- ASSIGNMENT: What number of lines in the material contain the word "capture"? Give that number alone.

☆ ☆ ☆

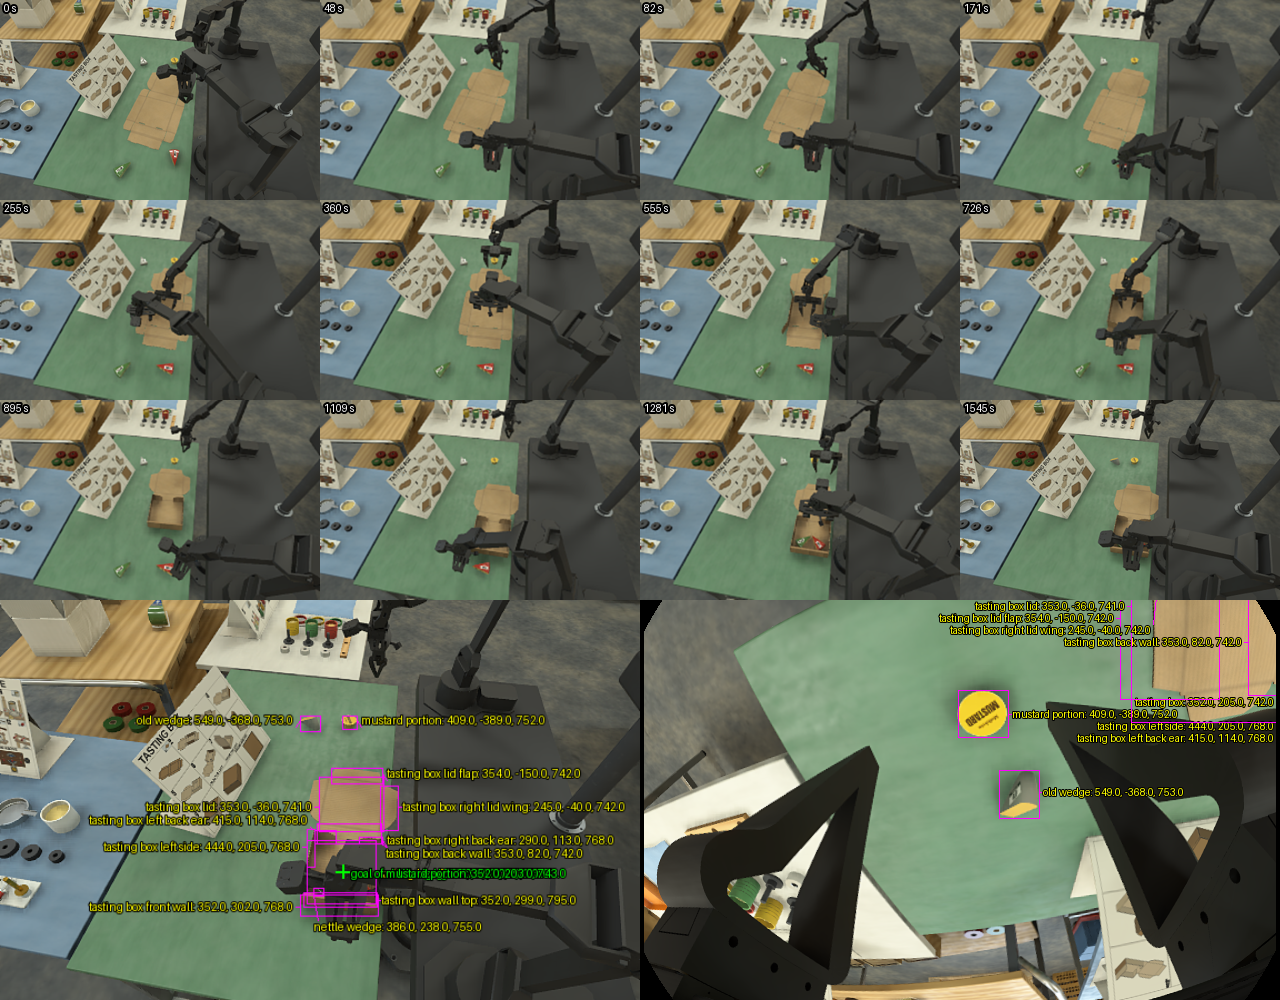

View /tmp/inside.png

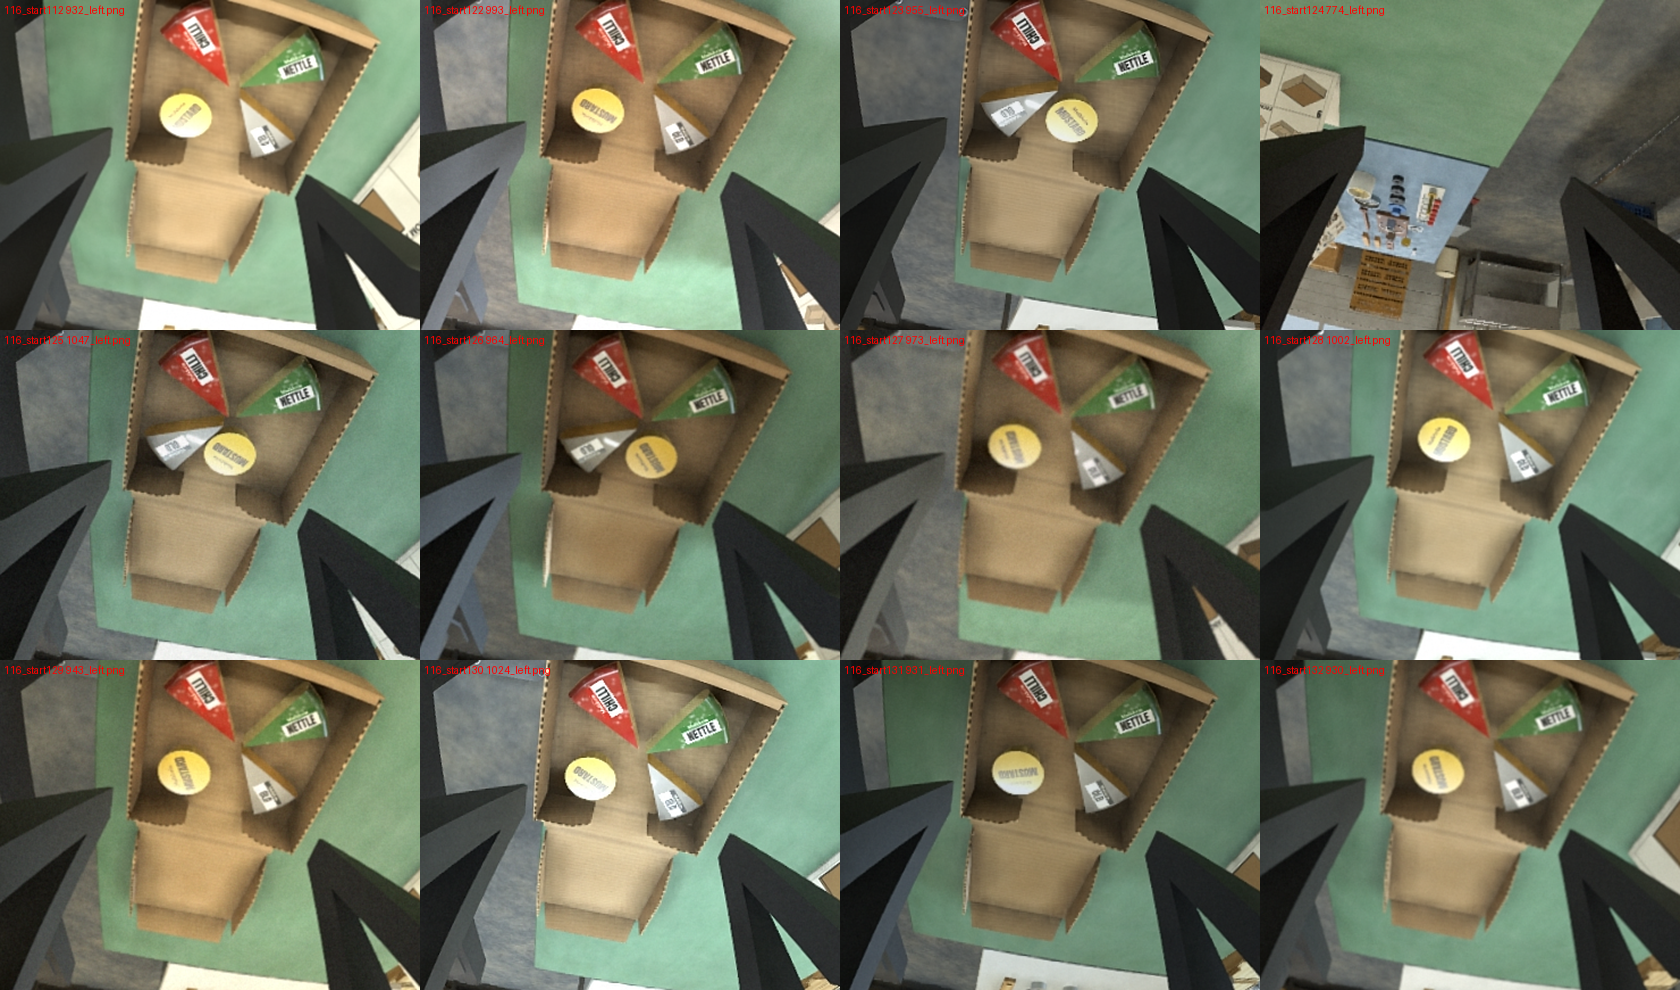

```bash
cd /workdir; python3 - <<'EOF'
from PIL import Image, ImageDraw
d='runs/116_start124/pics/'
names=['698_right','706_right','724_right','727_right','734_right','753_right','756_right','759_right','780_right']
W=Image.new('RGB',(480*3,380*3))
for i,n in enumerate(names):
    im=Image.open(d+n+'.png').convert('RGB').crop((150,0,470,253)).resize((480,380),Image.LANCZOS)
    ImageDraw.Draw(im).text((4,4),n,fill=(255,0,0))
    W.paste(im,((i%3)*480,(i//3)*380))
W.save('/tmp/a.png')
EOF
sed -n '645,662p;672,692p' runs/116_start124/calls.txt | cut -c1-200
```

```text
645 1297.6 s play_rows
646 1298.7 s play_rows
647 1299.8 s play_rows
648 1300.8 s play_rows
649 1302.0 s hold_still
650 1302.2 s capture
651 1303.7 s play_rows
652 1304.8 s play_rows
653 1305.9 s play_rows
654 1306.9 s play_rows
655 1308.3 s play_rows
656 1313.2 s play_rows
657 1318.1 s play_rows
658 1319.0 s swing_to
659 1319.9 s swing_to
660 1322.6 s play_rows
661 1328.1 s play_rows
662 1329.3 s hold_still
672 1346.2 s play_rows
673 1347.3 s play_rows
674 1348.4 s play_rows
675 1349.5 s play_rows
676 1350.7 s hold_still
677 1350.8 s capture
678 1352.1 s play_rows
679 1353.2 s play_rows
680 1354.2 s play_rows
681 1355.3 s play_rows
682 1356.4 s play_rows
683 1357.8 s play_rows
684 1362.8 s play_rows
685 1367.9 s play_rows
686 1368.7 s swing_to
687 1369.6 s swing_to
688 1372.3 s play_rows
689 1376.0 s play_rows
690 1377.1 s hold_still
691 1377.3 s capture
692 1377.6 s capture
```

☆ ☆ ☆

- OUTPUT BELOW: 4